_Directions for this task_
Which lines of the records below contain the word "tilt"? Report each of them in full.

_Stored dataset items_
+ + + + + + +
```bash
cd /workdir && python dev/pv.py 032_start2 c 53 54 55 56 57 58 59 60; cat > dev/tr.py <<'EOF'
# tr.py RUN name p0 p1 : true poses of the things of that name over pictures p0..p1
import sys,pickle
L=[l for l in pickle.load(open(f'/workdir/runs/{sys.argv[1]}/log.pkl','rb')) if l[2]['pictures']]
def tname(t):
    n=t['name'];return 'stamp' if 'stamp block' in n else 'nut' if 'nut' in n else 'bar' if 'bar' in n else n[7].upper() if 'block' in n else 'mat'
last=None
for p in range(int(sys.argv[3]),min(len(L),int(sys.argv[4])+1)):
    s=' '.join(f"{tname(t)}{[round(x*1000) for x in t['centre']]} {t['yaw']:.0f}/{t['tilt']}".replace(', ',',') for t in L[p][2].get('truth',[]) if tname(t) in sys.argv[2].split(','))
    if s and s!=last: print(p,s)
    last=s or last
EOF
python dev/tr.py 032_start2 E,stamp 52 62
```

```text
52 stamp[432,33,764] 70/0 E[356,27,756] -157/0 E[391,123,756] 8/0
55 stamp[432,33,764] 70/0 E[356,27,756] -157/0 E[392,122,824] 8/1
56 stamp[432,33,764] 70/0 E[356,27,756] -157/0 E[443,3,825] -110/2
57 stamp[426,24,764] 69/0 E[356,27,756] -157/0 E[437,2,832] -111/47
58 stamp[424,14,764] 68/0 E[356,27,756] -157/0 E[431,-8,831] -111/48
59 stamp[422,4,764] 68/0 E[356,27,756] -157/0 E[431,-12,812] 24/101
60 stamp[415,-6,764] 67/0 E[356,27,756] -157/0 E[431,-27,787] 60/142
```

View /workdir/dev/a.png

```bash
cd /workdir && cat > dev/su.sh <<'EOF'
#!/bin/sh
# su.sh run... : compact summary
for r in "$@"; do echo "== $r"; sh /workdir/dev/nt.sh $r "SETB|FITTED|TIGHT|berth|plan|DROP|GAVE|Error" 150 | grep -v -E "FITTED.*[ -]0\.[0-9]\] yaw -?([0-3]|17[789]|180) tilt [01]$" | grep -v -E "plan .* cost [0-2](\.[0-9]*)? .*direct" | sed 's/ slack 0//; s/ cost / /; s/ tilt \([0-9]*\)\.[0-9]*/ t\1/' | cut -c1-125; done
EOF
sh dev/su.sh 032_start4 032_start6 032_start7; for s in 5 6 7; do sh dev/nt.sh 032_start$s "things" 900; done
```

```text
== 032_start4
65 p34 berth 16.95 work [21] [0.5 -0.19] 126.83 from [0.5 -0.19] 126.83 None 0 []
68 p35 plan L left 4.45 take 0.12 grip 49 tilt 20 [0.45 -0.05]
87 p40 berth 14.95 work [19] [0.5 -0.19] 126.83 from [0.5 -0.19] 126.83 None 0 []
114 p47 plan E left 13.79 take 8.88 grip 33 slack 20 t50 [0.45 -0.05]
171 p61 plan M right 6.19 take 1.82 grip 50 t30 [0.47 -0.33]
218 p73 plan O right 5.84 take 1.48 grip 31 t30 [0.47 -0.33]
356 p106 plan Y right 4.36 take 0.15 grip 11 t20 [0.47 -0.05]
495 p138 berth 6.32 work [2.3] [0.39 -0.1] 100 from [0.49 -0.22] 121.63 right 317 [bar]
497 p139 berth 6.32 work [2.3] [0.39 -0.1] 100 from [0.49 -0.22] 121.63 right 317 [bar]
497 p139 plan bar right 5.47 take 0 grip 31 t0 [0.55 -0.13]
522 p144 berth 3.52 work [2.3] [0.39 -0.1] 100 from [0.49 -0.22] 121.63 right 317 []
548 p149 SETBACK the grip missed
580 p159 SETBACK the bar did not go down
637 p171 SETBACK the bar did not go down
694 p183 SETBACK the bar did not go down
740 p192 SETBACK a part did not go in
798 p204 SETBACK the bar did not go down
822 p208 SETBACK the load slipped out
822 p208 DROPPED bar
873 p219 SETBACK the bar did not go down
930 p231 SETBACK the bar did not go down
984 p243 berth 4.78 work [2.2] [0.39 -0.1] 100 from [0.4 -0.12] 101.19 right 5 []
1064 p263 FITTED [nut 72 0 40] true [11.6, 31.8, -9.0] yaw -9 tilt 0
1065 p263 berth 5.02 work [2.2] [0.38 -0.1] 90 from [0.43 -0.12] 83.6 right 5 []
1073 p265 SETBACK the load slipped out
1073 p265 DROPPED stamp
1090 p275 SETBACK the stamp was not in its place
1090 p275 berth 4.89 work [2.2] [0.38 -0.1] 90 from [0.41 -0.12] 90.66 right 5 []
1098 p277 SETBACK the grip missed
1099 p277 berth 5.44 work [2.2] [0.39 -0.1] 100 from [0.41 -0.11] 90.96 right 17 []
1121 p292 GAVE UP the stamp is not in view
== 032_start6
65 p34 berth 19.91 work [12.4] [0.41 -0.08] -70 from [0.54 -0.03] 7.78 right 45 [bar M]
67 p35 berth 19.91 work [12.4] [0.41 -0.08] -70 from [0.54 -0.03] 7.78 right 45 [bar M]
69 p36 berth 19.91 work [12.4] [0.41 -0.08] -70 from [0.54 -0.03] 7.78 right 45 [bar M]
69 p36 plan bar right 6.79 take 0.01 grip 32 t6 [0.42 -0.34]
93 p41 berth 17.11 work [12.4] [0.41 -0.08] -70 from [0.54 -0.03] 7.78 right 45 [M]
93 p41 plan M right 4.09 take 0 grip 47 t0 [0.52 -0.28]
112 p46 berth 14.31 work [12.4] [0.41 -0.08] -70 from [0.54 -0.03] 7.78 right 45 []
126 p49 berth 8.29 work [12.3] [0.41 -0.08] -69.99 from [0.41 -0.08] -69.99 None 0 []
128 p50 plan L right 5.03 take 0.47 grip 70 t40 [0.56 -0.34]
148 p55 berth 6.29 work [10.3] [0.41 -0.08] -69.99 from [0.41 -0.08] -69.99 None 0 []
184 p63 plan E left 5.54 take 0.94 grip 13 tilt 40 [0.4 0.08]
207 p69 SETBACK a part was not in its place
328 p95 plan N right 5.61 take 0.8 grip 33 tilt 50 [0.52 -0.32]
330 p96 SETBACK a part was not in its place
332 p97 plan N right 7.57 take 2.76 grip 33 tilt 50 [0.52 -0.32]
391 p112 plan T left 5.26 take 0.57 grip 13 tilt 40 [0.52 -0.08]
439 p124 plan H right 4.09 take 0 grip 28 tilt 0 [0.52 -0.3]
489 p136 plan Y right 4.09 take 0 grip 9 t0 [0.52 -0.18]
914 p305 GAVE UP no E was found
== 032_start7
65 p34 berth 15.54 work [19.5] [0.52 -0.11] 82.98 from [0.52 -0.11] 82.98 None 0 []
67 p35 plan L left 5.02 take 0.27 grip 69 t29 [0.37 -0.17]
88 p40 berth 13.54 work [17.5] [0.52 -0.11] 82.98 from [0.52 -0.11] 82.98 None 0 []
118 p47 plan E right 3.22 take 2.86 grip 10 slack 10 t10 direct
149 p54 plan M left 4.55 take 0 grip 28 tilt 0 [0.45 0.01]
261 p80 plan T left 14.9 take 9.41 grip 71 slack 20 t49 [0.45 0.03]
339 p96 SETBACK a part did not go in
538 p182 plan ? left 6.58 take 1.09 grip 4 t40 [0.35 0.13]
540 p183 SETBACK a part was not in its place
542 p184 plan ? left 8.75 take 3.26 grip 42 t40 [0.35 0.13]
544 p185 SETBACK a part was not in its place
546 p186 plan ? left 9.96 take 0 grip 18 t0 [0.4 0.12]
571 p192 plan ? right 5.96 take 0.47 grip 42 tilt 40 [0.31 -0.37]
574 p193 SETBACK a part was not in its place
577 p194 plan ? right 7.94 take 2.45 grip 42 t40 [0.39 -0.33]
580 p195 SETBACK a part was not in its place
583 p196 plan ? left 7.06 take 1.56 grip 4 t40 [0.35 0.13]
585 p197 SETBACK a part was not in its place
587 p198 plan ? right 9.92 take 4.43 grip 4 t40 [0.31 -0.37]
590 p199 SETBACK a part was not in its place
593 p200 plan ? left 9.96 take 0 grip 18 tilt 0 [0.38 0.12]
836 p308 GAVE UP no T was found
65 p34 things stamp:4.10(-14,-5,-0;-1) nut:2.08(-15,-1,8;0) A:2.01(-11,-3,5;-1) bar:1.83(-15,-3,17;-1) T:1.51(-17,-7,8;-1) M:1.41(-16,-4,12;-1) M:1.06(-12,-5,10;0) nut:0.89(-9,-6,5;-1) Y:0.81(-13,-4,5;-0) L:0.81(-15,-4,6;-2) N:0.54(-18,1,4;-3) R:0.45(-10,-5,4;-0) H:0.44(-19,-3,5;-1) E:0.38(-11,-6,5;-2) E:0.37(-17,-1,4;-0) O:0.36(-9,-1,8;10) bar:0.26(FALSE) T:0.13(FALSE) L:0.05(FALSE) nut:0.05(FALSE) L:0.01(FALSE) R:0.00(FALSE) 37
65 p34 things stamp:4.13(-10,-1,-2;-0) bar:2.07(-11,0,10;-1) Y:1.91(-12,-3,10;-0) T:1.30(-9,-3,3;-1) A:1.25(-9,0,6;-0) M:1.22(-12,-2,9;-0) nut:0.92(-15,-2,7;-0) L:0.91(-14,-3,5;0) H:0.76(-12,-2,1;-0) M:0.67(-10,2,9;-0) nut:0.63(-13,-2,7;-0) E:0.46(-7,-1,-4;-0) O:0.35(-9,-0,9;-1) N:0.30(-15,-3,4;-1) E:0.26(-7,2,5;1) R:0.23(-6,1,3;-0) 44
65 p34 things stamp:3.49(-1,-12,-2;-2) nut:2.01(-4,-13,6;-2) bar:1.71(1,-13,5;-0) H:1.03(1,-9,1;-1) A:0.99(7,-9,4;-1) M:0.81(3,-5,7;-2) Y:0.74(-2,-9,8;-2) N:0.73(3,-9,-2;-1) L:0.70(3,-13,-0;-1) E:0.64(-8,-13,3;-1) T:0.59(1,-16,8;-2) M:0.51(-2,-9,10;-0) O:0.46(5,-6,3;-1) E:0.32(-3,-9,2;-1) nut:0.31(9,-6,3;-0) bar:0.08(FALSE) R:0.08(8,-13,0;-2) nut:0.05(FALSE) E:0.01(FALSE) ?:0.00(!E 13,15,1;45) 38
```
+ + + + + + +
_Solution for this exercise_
    s=' '.join(f"{tname(t)}{[round(x*1000) for x in t['centre']]} {t['yaw']:.0f}/{t['tilt']}".replace(', ',',') for t in L[p][2].get('truth',[]) if tname(t) in sys.argv[2].split(','))
for r in "$@"; do echo "== $r"; sh /workdir/dev/nt.sh $r "SETB|FITTED|TIGHT|berth|plan|DROP|GAVE|Error" 150 | grep -v -E "FITTED.*[ -]0\.[0-9]\] yaw -?([0-3]|17[789]|180) tilt [01]$" | grep -v -E "plan .* cost [0-2](\.[0-9]*)? .*direct" | sed 's/ slack 0//; s/ cost / /; s/ tilt \([0-9]*\)\.[0-9]*/ t\1/' | cut -c1-125; done
68 p35 plan L left 4.45 take 0.12 grip 49 tilt 20 [0.45 -0.05]
1064 p263 FITTED [nut 72 0 40] true [11.6, 31.8, -9.0] yaw -9 tilt 0
184 p63 plan E left 5.54 take 0.94 grip 13 tilt 40 [0.4 0.08]
328 p95 plan N right 5.61 take 0.8 grip 33 tilt 50 [0.52 -0.32]
332 p97 plan N right 7.57 take 2.76 grip 33 tilt 50 [0.52 -0.32]
391 p112 plan T left 5.26 take 0.57 grip 13 tilt 40 [0.52 -0.08]
439 p124 plan H right 4.09 take 0 grip 28 tilt 0 [0.52 -0.3]
149 p54 plan M left 4.55 take 0 grip 28 tilt 0 [0.45 0.01]
571 p192 plan ? right 5.96 take 0.47 grip 42 tilt 40 [0.31 -0.37]
593 p200 plan ? left 9.96 take 0 grip 18 tilt 0 [0.38 0.12]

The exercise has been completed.